This wasnt posted by the club (youth academy?) but it is some positive news IMO.
http://news.cincinnati.com/apps/pbcs.dll/article?AID=/20081020/SPT/810200374/1062&template=printart October 20, 2008
Soccer academy growing
The Kings are partner in non-profit organization
By John Erardi
jerardi@nky.com
WILDER - A few years ago, I received my wakeup call about what makes soccer players tick, when I traveled by bus to Pittsburgh with the Cincinnati Kings professional men's soccer team.
I learned the same thing makes soccer players tick that makes every professional athlete tick, once you're past the money: competition, camaraderie and the personal challenge to get the best out of oneself within the team concept. Oh, yeah - and laughs.
Gotta have laughs. If you're a kid who aspires to play high school and college soccer, and hopefully one day turn pro, read that road-trip story I wrote several years ago. Simply google "http://www.cincinnatikings.com/?page=Life_on_Road" target="_new">Erardi, Washington, Pa., and Kings." It's the lead item.
A lot has changed for the Kings. When I did the series on them, they were in the United Soccer League, Second Division, and were playing their home games at Xavier University. Now, they are utilizing local college players in a developmental league and play their home games at the Town & Country Soccer complex.
From my standpoint, the best thing about the Kings' continued presence in the community is that the soccer academy is being run by general manager J.T. Roberts, a former Northern Kentucky University All-American and present Hall of Famer. The director of coaching for Kings Soccer Academy is the former men's professional coach Jon Pickup, the fun-loving Englishman who was player-coach of the Kings when I covered them. And the owner of the Kings Academy is NKU-educated Yacoub Abdallahi, the African-born (Mauritania) son of a late fishing magnate, who has invested so much of himself in his adopted home.
"He's very much involved," Roberts says. "We talk all the time, and he'll be back in town at the end of this month."
I had lost track of Roberts, Pickup and Abdallahi the past few years, although I knew they had gotten involved at Town & Country.

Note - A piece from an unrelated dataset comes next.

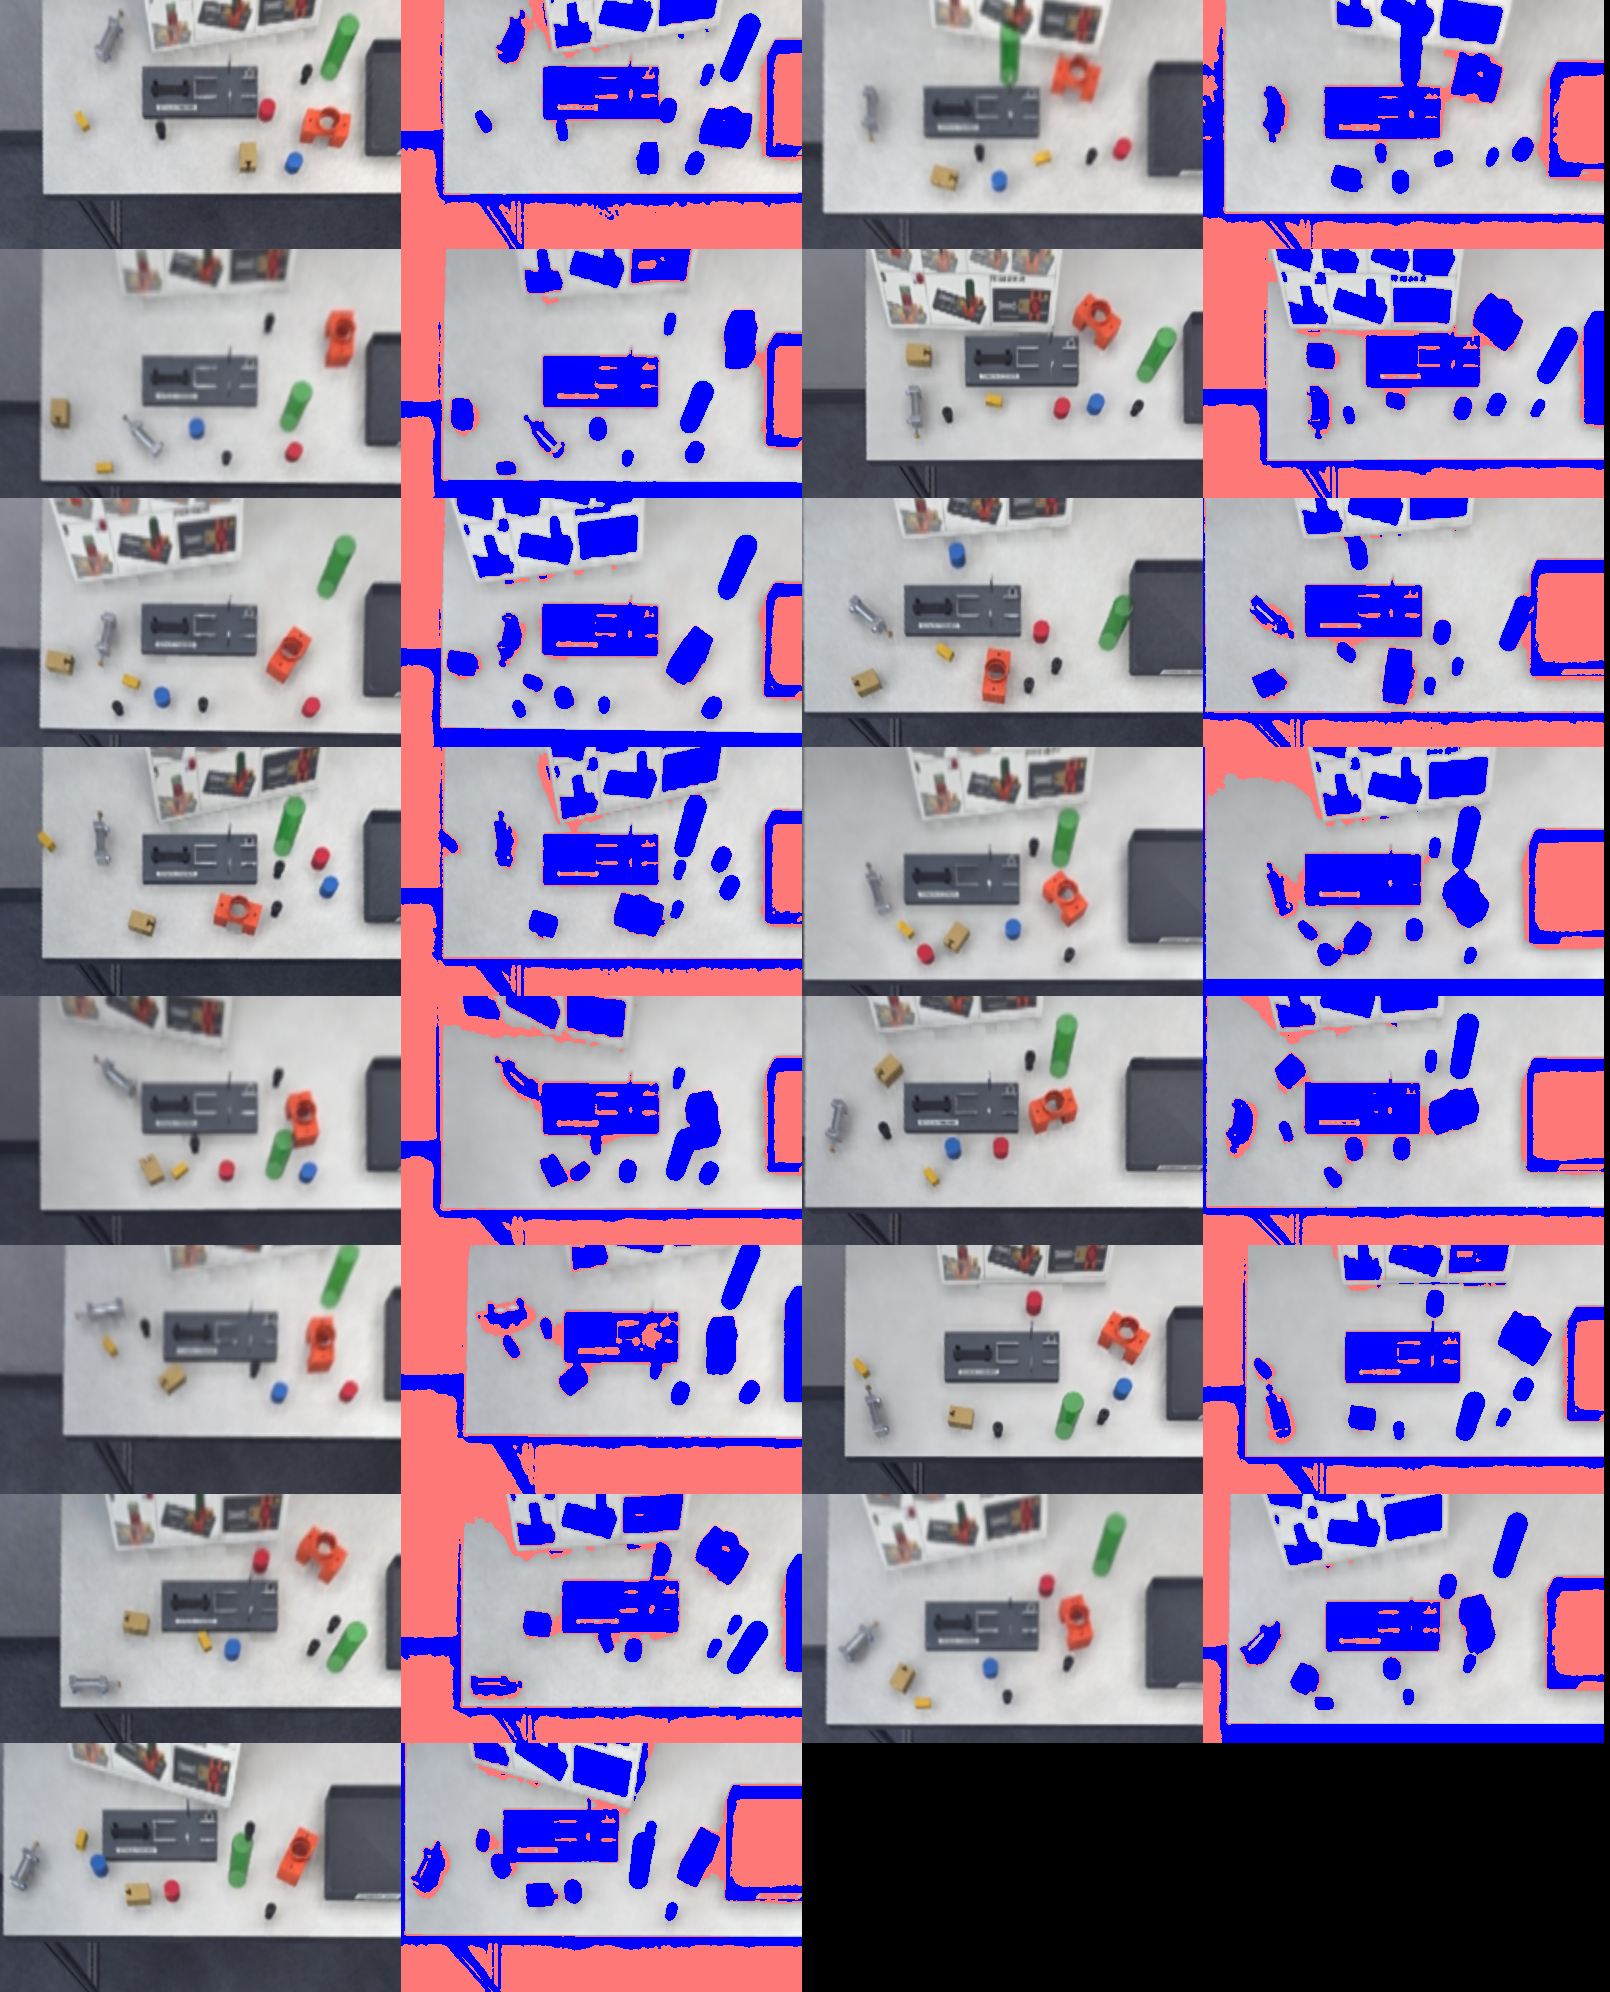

The move made sense. What Abdallahi wanted - above all else - was to have control of his own soccer complex. He's got it now, because when you think soccer in Greater Cincinnati - especially Northern Kentucky - you think Town & Country, because the outdoor fields are always a beehive whenever you drive by on I-275 on weekends and weeknights.
In a nutshell, here is how the organization works now:
River City Soccer Operating owns both Town & Country and the Cincinnati Kings, the former pro team that still has a franchise, but isn't playing in the pro league, anymore. The Kings Soccer Academy is a separate organization from River City and the Kings. Kings Soccer Academy is a non-profit organization, formed through the merger of NK United and Cardinal Soccer Club, and has a partnership with the Kings.
The main outdoor field at Town & Country, which is one of those neat, all-weather surfaces that feels just like grass when you walk on it, is being replaced Dec. 1. The turf is almost 11 years old (it was installed in February, 1998), which means that Town & County has more than gotten its use out of it. The field is used about 340 days a year. Typically, such fields last 8-9 years.
I didn't know that NK United and the renowned Cardinals Soccer Club had merged into the Kings Soccer Academy until I talked with Roberts.
Both NK United and the Cardinals will benefit - NK United because of the quality of the competition, and the Cardinals because of the proximity of Town & County, a short drive across the Ohio River from Anderson Township. More than 1,200 youth are now being served by Kings Soccer Academy, Roberts says.
I've never been very knowledgeable about soccer, nor ever really covered it, except for my Kings experience.
But I knew about the Cardinals, and how the strength of their program transcended their sport. (It had to have transcended, in order to have reached me.) Lo and behold, there's the announcement, right on the Kings web site:
"The members of the boards of both NK United and the Cardinal Soccer Club (a subsidiary of Girls' Southeast Soccer Association) are proud to announce (their merger) ... The club will be known as Kings Soccer Academy."
Town & Country is holding its anniversary open house this Sunday from 1 p.m. to 4 p.m.